What falsehoods do we believe as children? And what happens when we realize they are lies—possibly heinous ones? In Old Rendering Plant Wolfgang Hilbig turns his febrile, hypnotic prose to the intersection of identity, language, and history’s darkest chapters, immersing readers in the odors and oozings of a butchery that has for years dumped biological waste into a river. It starts when a young boy becomes obsessed with an empty and decayed coal plant, coming to believe that it is tied to mysterious disappearances throughout the countryside.

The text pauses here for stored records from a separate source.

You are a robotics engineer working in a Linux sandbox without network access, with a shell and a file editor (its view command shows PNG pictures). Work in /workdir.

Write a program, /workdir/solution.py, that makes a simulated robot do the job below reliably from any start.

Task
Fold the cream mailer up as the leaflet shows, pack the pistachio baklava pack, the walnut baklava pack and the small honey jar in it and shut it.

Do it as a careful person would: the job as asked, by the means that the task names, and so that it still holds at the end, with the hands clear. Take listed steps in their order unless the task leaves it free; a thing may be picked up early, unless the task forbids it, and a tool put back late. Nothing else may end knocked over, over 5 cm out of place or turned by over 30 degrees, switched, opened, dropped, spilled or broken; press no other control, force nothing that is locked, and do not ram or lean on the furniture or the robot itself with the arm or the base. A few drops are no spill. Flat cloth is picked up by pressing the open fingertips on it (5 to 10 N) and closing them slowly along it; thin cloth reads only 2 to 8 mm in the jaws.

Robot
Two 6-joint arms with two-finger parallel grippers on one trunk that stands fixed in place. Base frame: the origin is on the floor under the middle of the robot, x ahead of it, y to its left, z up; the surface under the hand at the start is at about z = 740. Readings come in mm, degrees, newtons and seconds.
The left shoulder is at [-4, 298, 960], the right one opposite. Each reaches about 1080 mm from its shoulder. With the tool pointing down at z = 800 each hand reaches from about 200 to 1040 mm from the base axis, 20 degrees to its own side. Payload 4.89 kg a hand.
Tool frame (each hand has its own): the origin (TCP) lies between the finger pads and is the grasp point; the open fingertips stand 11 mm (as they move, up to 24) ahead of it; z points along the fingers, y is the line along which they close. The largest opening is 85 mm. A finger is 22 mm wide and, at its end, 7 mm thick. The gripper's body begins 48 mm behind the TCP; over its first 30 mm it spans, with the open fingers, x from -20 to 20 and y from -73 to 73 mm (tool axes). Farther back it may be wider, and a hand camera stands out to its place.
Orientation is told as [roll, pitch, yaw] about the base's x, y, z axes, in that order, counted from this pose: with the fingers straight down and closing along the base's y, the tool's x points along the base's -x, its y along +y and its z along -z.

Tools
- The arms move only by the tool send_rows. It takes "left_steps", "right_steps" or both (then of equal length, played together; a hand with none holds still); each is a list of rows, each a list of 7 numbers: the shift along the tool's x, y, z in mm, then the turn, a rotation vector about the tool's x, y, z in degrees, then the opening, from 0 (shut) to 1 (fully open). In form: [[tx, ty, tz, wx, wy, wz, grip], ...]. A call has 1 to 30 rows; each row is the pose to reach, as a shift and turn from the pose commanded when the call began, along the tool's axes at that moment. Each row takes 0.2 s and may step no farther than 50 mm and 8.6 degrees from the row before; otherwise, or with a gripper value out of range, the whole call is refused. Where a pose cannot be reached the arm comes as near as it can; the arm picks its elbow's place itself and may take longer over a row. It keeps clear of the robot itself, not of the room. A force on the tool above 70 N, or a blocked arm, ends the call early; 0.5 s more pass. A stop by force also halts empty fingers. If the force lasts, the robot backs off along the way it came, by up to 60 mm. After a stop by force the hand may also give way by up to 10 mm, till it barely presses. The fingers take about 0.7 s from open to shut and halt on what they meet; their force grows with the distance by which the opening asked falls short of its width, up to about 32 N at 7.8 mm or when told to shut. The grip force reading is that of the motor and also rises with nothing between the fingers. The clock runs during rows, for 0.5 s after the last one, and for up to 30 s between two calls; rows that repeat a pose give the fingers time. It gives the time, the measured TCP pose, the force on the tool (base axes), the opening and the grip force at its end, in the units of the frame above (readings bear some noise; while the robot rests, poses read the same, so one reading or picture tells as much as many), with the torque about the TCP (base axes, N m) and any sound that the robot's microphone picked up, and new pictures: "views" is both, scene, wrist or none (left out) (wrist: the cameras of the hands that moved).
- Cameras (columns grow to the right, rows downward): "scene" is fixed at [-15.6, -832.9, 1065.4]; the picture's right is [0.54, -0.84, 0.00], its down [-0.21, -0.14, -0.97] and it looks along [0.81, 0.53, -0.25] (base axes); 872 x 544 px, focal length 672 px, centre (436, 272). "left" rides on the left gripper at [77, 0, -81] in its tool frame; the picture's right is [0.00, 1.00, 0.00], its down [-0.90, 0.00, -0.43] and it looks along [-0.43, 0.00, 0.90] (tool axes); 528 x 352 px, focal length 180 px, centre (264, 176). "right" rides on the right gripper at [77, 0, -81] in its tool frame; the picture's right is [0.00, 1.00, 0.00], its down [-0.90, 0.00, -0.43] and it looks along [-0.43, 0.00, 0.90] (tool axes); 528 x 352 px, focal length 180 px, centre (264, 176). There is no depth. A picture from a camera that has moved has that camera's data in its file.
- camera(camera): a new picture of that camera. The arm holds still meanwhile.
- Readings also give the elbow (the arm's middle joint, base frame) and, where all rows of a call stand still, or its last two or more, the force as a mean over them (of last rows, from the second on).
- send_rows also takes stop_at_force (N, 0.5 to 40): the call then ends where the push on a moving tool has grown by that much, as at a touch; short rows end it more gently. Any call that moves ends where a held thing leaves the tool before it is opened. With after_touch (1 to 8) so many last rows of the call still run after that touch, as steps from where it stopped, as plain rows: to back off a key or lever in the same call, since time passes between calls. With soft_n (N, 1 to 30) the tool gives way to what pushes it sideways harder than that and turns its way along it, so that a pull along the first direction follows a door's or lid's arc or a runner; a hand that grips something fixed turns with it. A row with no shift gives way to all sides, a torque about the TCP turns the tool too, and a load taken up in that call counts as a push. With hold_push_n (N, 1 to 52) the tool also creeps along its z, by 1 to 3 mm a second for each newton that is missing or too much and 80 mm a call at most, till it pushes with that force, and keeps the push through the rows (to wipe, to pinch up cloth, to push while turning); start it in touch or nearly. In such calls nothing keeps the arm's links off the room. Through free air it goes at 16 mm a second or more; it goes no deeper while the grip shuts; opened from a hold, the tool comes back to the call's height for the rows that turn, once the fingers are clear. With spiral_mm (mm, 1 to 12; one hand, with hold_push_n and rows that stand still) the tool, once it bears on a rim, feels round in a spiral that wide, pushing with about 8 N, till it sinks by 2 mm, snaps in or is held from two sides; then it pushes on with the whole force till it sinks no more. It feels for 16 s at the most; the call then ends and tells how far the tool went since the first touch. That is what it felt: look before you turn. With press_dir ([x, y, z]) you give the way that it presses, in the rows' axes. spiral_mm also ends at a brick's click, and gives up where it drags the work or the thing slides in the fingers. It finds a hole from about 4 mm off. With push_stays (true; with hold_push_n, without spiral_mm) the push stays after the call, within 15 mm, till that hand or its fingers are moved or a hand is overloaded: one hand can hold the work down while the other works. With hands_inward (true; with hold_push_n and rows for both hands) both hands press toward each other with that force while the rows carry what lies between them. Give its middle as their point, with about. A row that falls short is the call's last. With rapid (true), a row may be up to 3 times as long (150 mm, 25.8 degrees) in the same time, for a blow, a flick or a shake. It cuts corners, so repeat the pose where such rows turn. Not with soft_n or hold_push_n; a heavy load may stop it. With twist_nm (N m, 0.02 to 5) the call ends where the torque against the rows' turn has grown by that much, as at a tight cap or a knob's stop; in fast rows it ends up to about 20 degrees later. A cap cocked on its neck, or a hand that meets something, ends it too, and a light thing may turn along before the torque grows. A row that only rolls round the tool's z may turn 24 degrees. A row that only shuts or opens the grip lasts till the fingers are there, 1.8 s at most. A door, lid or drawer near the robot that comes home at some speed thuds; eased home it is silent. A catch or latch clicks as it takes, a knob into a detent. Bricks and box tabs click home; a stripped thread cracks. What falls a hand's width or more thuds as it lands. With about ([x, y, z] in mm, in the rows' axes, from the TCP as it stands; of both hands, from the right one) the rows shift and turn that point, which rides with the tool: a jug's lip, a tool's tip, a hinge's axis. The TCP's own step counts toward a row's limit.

But as a young man, with the building now turned into an abattoir processing dead animals, he revisits this place and his memories of it, realizing just how much he has missed. Plumbing memory’s mysteries while evoking historic horrors, Hilbig gives us a gothic testament for the silenced and the speechless. With a tone worthy of Poe and a syntax descended from Joyce, this suggestive, menacing tale refracts the lost innocence of youth through the heavy burdens of maturity.

Suggestive and menacing? Poe and Joyce? This one’s next on my list. I was hoping to dig into it over the July 4th weekend(ish), but I was a bit crosseyed from Bloody Marys and other good spirits, and got almost no reading done for five days in a row.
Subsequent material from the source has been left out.